Unemployment is the consequence of structural problems that are decades in the making, says Eldred Masunungure, a political scientist.

“While the unemployment figures are contested, if we take the median range – say 50 percent – it still is too high,” he says. “Any manifesto promising to solve this problem in a short period is being unrealistic.”

Masunungure points to a host of policies that led to unemployment, including Fast Track Land Reform, in which the Mugabe government encouraged black Zimbabweans to take over land owned by white farmers. Those farms boasted the nation’s most fertile land, which, during the colonial era, black Zimbabweans weren’t legally allowed to own.
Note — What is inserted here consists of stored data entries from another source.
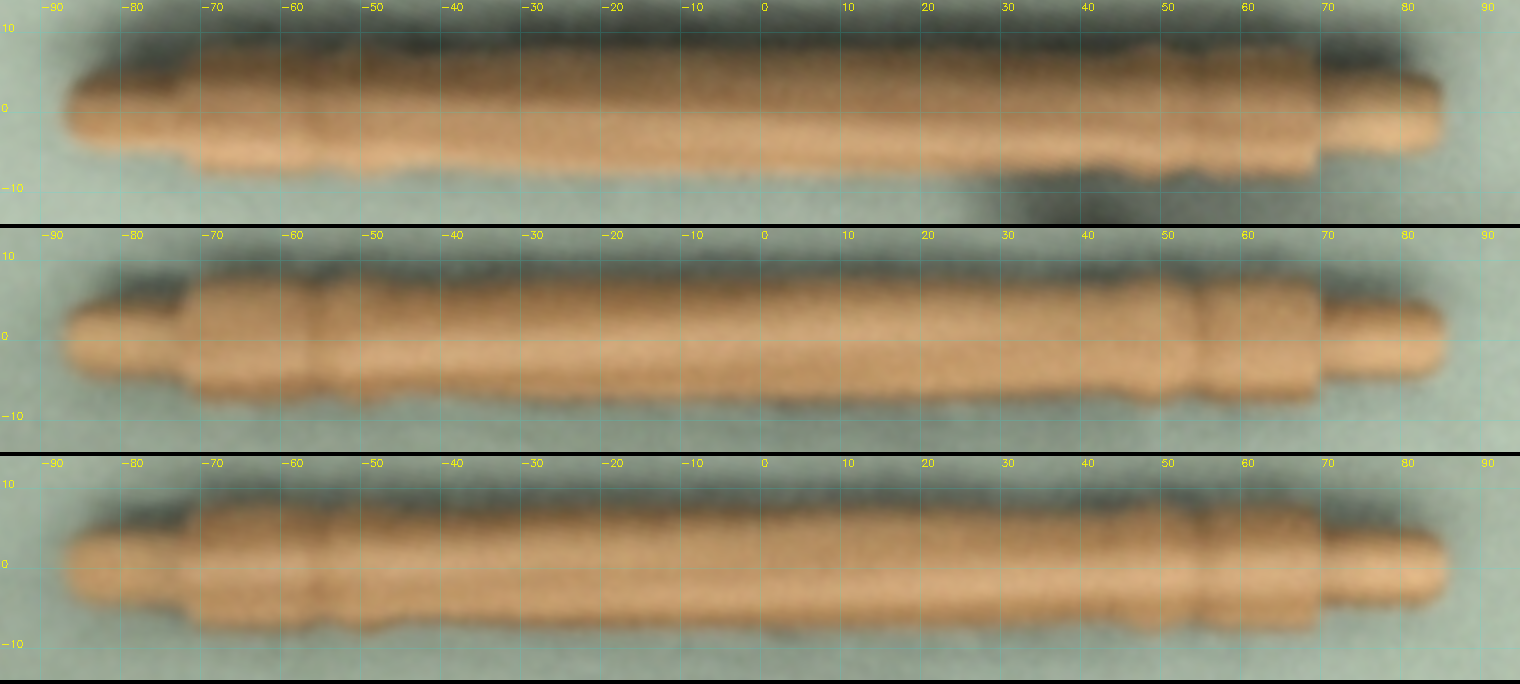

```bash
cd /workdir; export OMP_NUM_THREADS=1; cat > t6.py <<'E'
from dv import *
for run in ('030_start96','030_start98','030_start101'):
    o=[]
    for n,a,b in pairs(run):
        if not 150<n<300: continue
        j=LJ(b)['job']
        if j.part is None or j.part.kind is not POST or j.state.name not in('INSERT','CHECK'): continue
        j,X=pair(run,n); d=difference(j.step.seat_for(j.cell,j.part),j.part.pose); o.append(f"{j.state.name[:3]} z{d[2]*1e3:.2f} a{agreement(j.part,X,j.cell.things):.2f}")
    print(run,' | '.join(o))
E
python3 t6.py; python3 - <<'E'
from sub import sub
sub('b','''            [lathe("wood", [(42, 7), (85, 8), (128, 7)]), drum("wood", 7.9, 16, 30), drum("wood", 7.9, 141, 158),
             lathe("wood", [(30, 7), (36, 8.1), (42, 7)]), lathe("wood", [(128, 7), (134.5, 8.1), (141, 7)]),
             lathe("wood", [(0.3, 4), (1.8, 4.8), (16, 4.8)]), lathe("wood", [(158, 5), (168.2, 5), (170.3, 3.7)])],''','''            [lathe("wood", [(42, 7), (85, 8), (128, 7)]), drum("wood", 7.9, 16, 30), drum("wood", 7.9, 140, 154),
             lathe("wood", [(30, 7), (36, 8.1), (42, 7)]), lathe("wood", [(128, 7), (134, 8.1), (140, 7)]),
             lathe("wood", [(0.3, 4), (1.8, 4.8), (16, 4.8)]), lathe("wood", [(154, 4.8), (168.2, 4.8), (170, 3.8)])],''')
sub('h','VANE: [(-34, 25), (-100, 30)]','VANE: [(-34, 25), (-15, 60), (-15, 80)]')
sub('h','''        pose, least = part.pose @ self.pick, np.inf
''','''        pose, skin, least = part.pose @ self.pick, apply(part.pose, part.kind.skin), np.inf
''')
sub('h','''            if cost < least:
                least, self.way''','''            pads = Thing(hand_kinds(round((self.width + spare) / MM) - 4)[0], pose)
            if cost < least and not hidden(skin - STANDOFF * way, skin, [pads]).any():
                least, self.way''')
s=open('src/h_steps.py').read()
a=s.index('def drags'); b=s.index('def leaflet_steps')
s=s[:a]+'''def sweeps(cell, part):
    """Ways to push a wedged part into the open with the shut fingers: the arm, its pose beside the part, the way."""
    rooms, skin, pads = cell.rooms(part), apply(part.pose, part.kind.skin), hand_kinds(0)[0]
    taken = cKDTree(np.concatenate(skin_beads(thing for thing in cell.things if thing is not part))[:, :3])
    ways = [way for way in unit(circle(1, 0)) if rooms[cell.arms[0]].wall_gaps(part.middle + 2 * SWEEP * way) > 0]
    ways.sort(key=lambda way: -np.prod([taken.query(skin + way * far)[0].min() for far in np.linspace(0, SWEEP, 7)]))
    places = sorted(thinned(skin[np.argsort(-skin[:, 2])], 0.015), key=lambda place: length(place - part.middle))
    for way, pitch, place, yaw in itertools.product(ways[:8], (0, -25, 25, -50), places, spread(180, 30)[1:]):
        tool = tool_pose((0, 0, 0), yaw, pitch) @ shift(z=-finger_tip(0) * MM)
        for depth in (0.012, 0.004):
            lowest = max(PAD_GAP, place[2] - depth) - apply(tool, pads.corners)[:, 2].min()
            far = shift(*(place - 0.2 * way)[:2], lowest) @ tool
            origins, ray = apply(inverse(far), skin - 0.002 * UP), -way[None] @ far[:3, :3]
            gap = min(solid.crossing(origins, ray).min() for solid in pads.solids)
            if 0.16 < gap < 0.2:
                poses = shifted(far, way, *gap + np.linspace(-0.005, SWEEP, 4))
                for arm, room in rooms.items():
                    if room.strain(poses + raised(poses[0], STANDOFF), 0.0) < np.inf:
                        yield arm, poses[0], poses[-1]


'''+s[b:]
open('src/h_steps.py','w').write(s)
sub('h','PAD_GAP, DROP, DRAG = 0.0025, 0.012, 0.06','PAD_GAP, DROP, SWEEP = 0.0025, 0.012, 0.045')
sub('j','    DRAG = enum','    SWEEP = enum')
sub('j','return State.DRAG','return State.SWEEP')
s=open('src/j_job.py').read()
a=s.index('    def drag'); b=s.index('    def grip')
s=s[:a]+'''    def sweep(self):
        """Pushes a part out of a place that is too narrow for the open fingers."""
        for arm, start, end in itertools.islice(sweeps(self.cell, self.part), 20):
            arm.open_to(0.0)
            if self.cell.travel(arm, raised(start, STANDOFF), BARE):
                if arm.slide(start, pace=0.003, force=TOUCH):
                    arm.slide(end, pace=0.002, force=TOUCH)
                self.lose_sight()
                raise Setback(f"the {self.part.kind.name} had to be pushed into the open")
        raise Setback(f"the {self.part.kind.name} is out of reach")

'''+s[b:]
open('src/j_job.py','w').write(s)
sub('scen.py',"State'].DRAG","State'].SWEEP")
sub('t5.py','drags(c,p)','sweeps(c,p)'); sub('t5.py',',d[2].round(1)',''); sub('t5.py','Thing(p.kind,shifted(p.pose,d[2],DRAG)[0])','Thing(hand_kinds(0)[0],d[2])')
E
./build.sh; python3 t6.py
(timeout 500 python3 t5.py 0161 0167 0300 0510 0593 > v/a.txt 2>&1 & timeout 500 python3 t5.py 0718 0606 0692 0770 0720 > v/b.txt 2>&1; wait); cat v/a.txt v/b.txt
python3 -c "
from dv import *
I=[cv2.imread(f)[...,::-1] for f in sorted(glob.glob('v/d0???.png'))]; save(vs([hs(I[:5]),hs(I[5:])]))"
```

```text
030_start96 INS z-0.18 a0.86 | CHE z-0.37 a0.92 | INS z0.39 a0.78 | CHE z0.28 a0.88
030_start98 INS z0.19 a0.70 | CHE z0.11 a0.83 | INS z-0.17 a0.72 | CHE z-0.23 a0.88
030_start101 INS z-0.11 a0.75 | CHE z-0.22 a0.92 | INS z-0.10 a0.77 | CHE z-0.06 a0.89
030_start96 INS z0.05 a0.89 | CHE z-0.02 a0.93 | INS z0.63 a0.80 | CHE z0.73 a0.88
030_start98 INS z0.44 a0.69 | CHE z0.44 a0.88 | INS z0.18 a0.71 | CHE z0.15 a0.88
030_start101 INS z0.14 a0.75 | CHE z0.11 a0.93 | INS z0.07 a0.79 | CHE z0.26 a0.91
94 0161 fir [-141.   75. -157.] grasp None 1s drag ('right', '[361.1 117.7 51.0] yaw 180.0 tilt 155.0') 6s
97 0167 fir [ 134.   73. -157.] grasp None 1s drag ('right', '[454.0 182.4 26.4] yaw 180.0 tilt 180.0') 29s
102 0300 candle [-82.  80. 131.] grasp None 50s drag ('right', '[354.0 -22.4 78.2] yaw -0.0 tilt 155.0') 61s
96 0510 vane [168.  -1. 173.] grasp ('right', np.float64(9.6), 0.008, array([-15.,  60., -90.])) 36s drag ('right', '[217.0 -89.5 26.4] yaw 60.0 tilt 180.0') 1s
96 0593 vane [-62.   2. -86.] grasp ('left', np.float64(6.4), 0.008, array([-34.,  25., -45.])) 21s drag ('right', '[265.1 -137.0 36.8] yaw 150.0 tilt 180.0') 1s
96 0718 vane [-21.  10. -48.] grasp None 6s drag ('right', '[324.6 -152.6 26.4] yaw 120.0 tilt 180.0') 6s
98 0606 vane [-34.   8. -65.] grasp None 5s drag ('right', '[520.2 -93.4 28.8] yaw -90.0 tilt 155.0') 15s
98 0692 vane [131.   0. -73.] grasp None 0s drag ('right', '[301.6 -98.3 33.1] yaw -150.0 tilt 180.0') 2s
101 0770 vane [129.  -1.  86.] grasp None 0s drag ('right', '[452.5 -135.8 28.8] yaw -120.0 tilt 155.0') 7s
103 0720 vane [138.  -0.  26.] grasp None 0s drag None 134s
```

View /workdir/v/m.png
The policy returned farmland to the people who’d been pushed off it during the colonial era, but the policy also left unemployed many of the black farmworkers who had worked for white farmers.

Zimbabwe, once known as Africa’s breadbasket, must rebuild its agricultural industry, Masunungure says. That will ultimately restore scores of jobs.

There are other deep problems that make unemployment such a tough problem to solve in Zimbabwe. With the supermarket protests a fresh memory in Bulawayo, Zimbabweans who plan to head to the polls say that it’s ultimately up to them to make the daily choice to work together.

Lawson Madzivanyika, who dropped out of college because he couldn’t afford to attend, says there’s no presidential candidate who can save the country. Instead, he says, Zimbabweans need to put their differences aside.

“Zimbabwe does not need salvation from a political party, but determined citizenry whose ultimate goal is to create a better future for the next generations,” he says.